Pekiyi o zaman barış süreci devam etsin diye ülkemizi mi bölelim diyenler olduğunu duyar gibiyim. Hayır, asla! Hiçbir Türk yada Kürt aklı başında bir vatandaşımız, halkımız bu ülkenin bölünmesini istemez. İstenen eşit yurttaşlık (vatandaşlık) çerçevesinde herkesin kendi kültürünü, hakkını, hukukunu yaşayabilmesidir. Bunun karşısındaki en büyük iki engel Türk ve Kürt ulusalcılığıdır. İki tarafta azınlıktır. Ama iki tarafında sesleri yüksek çıkmaktadır. Zira bu iki aşırı ve marjinal uçlar örgütlüdürler. Bunların ikisi de her gün çocuklarımızın, gençlerimizin ölmelerinden dolayı çok memnundurlar. İki tarafta keşke tekrar silahlar ateşlense ve kan aksa diye tırnaklarını birbirine vurmaktadır.
Ülkemizin büyük bir sessiz çoğunluğu vardır. Bu sessiz çoğunluk örgütlü değildir. Sesi pek çıkmaz ama sandığa gittiği zaman herkese gereken dersi fazlası ile verir.
İşte bu sessiz çoğunluğun kararı çok önemlidir. Bu sessiz çoğunluk barış içinde yaşamak istiyor. Savaş, kavga, gürültü istemiyor. Bir avuç aşırı ulusalcıların, marjinallerin, illagalitenin aksine artık ne dağlarda ne şehirlerde kan akmasını istemiyor.

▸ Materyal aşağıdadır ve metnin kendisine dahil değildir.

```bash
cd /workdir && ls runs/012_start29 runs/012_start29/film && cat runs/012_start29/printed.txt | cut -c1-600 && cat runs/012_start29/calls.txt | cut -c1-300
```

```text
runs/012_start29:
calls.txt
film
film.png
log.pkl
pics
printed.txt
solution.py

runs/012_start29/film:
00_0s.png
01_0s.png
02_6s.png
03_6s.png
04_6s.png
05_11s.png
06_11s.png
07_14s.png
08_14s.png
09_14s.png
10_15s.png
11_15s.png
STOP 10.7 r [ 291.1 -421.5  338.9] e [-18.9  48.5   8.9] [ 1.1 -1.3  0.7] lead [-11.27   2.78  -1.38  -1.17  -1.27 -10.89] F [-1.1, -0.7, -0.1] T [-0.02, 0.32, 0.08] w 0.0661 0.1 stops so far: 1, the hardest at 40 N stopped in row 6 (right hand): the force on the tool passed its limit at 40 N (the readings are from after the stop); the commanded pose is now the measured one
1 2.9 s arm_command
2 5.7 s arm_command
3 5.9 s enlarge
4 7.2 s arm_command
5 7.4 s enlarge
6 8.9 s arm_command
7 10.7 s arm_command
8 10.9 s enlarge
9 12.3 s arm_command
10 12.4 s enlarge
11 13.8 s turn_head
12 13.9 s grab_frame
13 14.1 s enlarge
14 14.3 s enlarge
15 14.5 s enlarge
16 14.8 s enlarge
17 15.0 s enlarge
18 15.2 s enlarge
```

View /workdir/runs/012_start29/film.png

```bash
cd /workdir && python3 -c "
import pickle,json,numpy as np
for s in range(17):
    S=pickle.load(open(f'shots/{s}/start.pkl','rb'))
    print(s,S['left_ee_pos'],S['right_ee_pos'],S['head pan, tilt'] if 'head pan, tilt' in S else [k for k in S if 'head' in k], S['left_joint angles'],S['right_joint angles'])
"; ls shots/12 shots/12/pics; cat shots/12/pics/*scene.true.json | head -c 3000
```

Bunu bütün Türk milletimiz biliyor ki Kürt kardeşlerini, Kürt vatandaşlarını sulh-u salah ile, barış ile yanına almadan, huzur içinde yaşamadan tekrar bir dünya devleti, bir bölgesel aktör – güç olamayacağını biliyor. O yüzden hiçbir komplekse kapılmadan bunu yaparsak şu parti ne der; bu kesim ne der demeden çözüm süreci devam ettirilmelidir. PKK istedi diye değil, tüm bu reformlara halkımız, Kürt vatandaşlarımız layık olduğu için bu reformlar devam etmelidir. Çözüm süreci tıkanmamalıdır. Her şeye rağmen en kötü barış en iyi savaştan evladır.